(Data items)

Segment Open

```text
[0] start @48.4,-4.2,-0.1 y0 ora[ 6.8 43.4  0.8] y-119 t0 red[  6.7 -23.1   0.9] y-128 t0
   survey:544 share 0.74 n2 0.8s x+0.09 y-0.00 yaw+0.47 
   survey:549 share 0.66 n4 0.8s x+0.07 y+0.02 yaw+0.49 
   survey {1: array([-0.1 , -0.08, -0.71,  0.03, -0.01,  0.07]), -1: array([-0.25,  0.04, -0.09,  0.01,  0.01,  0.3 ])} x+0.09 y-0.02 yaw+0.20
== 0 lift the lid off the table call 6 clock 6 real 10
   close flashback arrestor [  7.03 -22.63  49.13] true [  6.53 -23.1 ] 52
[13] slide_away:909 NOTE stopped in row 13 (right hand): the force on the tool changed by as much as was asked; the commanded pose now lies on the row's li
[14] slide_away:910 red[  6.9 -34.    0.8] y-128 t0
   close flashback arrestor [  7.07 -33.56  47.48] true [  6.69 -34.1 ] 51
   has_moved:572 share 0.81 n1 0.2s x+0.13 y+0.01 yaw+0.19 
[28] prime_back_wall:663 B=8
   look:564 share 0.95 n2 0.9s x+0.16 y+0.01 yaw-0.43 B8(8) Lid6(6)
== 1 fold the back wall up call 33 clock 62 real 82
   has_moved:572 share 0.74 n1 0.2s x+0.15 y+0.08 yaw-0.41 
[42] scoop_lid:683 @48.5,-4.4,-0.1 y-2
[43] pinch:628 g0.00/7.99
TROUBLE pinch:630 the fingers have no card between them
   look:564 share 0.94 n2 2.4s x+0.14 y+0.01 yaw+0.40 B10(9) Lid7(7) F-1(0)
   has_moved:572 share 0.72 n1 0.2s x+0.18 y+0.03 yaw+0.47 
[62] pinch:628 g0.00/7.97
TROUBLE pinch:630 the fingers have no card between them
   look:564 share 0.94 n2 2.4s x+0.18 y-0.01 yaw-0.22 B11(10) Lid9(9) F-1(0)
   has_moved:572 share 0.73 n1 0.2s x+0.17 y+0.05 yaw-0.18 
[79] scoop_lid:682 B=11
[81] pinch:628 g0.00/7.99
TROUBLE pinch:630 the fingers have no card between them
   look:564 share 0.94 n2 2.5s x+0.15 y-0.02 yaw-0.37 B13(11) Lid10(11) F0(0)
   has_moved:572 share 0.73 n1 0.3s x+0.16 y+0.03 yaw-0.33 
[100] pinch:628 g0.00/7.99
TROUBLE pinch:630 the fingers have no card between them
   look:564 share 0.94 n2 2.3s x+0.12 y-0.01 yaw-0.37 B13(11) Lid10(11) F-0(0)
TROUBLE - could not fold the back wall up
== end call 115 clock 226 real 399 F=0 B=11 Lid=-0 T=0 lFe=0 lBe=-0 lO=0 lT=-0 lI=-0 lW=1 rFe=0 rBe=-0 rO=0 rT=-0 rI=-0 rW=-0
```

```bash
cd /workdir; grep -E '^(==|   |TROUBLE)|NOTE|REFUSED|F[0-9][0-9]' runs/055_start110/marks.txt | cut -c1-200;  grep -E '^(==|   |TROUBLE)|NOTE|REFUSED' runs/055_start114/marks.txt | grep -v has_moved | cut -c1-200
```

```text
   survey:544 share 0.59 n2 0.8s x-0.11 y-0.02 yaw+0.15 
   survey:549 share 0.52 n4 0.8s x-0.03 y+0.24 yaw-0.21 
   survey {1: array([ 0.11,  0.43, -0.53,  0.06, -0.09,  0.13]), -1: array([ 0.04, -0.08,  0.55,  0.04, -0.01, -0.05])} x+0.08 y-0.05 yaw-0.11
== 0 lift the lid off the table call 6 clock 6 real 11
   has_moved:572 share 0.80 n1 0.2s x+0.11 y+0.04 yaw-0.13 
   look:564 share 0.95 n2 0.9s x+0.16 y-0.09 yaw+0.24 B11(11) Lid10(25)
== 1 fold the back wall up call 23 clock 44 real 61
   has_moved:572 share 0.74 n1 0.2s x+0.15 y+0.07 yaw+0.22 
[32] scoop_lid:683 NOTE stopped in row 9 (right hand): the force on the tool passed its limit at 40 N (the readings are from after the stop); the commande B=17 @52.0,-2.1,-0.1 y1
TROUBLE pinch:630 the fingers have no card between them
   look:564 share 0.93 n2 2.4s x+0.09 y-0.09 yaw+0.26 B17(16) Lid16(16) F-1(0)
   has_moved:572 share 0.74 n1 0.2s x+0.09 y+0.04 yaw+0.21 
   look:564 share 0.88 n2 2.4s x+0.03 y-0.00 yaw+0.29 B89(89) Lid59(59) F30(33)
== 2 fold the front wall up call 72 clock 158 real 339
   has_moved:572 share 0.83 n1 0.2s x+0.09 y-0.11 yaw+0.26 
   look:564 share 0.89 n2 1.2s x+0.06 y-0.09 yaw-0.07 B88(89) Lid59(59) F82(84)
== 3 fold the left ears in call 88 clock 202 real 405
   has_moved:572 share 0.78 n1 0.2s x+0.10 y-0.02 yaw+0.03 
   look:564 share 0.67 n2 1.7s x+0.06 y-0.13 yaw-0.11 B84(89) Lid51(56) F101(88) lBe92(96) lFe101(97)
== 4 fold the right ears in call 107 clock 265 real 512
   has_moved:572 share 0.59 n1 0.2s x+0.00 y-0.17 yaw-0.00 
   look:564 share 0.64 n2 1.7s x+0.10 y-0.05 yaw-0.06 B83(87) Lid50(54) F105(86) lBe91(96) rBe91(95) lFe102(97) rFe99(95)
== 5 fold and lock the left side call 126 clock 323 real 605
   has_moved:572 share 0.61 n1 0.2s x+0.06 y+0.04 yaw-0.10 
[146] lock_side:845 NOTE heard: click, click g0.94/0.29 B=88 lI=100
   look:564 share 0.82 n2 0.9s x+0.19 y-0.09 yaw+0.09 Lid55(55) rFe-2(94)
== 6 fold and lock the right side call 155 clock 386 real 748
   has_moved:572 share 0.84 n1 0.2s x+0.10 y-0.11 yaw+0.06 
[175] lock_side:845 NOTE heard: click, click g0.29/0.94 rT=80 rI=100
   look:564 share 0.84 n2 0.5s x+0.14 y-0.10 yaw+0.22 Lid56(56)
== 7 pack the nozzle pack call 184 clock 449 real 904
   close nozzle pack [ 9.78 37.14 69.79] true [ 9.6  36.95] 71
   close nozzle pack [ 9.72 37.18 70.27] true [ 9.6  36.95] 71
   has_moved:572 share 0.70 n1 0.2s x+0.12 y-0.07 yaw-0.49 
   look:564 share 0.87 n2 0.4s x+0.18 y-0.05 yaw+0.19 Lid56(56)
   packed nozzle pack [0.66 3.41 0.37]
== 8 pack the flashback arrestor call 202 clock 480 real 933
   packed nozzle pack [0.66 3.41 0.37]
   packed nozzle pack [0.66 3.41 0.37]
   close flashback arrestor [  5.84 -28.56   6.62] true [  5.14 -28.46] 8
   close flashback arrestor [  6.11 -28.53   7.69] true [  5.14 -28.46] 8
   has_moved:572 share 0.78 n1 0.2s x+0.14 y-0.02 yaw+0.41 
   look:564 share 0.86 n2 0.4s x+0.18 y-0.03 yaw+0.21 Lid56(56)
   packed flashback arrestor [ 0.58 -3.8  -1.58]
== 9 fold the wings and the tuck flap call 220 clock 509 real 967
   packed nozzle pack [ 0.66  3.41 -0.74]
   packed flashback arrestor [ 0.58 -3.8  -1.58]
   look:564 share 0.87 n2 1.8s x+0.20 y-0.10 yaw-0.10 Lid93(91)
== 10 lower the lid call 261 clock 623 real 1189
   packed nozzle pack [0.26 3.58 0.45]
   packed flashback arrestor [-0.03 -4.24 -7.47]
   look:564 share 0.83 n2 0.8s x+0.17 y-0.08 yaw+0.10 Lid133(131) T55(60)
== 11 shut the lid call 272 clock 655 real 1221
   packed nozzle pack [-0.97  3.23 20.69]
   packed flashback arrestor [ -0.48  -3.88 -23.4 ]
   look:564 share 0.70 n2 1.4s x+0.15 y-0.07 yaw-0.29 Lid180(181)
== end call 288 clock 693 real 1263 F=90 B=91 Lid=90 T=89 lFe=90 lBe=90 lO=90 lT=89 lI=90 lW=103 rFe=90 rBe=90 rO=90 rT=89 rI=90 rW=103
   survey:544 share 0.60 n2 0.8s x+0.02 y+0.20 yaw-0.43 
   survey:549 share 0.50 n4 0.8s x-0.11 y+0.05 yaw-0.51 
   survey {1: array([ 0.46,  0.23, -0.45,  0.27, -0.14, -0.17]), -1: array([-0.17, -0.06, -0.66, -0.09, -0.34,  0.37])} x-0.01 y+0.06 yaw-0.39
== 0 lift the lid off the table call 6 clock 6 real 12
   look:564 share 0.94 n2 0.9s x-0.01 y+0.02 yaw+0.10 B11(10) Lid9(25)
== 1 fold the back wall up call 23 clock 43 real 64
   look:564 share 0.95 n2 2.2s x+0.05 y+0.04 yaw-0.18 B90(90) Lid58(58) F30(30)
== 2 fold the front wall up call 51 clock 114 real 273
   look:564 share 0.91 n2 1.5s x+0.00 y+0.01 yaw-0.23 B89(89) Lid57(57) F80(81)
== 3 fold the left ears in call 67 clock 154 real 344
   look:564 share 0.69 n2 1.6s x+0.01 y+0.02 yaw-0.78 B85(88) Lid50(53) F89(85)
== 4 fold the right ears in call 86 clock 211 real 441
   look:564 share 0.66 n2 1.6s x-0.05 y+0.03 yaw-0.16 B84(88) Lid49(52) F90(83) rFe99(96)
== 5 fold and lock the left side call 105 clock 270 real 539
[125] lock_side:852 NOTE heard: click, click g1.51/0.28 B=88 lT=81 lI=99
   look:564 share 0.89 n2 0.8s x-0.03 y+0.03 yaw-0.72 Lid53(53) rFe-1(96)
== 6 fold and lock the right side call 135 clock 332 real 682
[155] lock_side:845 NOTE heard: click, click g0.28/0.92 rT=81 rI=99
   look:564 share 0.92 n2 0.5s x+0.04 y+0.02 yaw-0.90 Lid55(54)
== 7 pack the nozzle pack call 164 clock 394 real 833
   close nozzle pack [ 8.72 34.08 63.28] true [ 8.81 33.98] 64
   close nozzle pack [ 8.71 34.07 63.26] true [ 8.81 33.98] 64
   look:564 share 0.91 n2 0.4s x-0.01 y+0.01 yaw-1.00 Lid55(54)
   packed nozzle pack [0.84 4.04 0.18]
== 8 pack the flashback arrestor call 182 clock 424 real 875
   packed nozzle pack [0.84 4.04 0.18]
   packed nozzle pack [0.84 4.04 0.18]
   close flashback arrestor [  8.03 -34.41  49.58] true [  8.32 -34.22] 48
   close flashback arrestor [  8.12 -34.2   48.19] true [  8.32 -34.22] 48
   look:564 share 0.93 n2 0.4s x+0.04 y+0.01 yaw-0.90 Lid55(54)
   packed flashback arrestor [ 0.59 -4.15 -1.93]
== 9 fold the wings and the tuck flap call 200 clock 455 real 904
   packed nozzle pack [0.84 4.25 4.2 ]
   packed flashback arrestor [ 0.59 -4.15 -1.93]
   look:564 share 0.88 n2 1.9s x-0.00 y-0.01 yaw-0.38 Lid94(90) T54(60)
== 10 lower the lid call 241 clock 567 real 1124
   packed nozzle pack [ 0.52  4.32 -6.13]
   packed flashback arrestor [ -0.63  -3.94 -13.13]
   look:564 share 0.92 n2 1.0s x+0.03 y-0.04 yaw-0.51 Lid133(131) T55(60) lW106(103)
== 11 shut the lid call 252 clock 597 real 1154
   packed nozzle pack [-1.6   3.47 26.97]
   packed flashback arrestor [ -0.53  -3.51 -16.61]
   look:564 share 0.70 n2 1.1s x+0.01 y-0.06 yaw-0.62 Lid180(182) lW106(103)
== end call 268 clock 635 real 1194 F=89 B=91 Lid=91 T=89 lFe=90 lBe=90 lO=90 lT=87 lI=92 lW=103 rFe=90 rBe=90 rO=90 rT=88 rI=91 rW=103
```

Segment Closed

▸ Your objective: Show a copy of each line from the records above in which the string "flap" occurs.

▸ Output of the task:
== 9 fold the wings and the tuck flap call 220 clock 509 real 967
== 9 fold the wings and the tuck flap call 200 clock 455 real 904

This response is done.